A Walk In The Woods. Bill Bryson. 1997. 581 Pages. (As ebook on Overdrive.) (12 Hours, 46 minutes).

Perhaps best known for his light and often silly humour this New Hampshire author includes an abundance of that but includes a serious, detailed history of icons of American history like Stonewall Jackson, and Harper’s Ferry, as he hikes parts of the Appalachian trail with a quirky friend. Included is the sad history of coal mining and oil drilling in Pensilvania and the sarcastically described destruction of forests by the United States Forestry Service, in the pocket of lumber companies, and of biodiversity by self-serving developers.
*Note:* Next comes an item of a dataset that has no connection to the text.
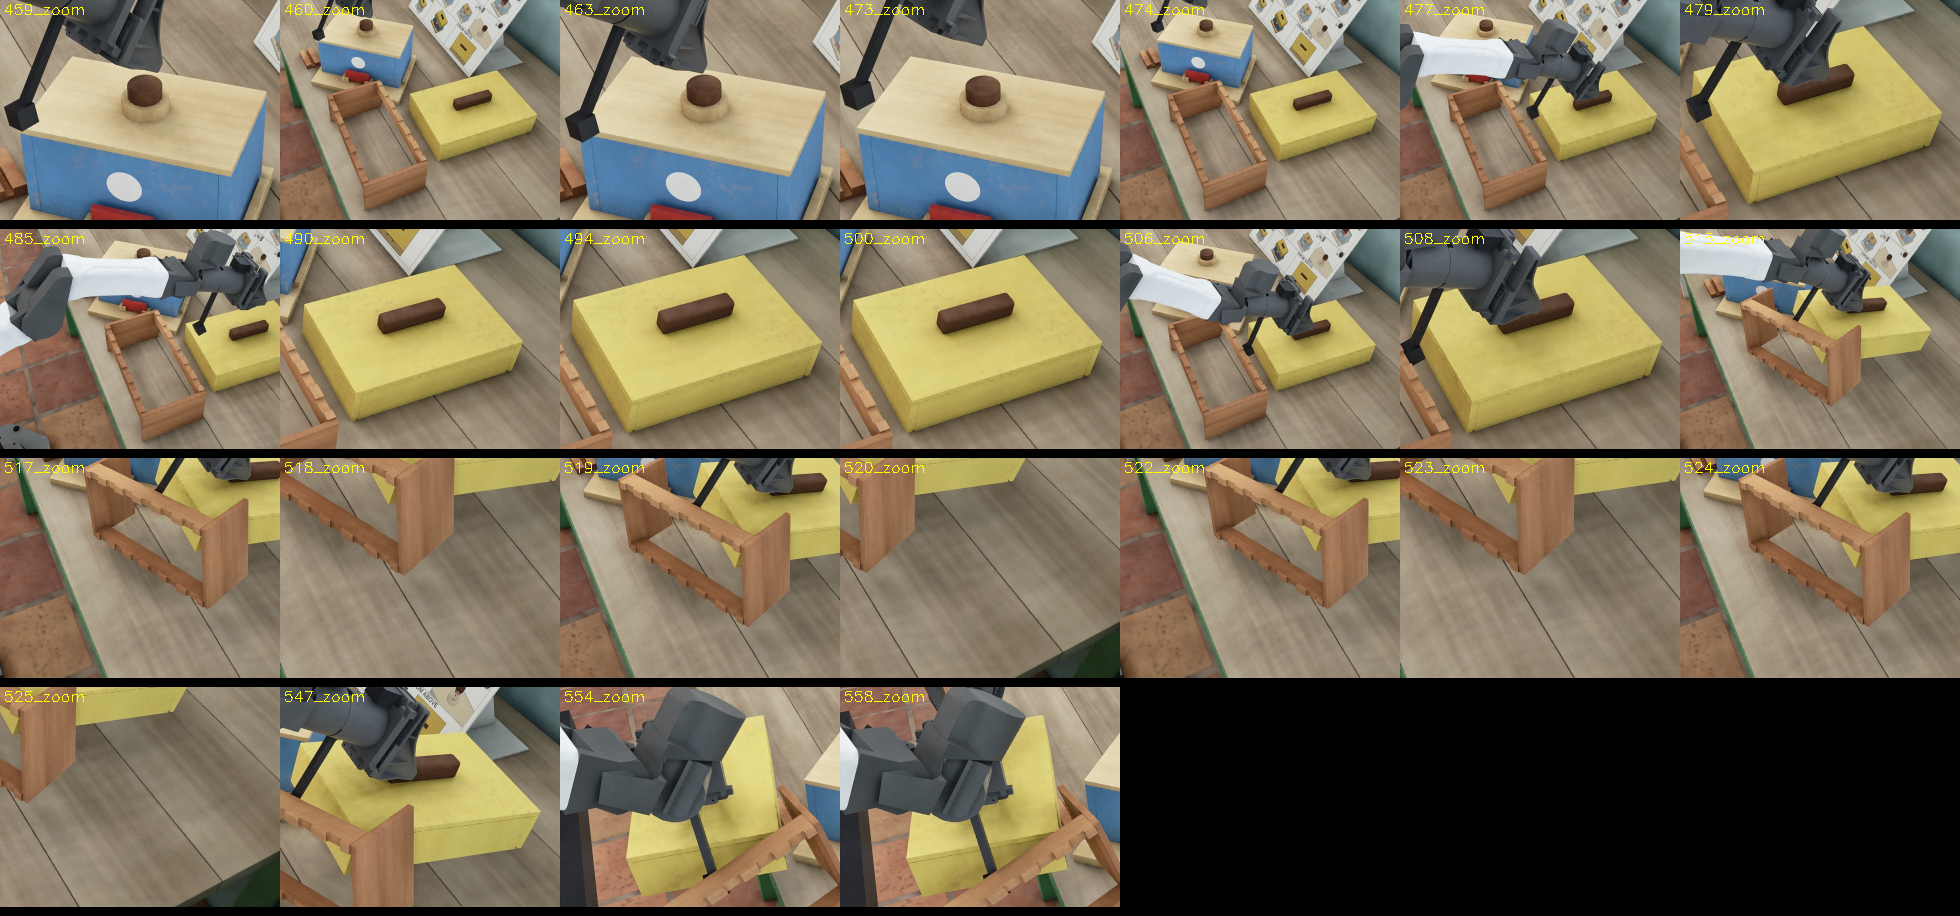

The Army Corps of Engineers is scorned for their keenness to build poorly designed dams on pristine rivers.

Centralia in Ohio was a smouldering fire for 30 years due to an underground coal mining explosion and a desolate landscape in a nearby town is described vividly. There is a plethora of U.S. history and geography although Bryson denies being a geologist.

The many trials of hiking the full 2,200 miles of the Appalachian Trail eventually proved too much for the pair, but their reflections of harrowing narrow passes, getting lost in a snowstorm and wildlife encounters gives the book an adventure quality and keeps the reader engaged.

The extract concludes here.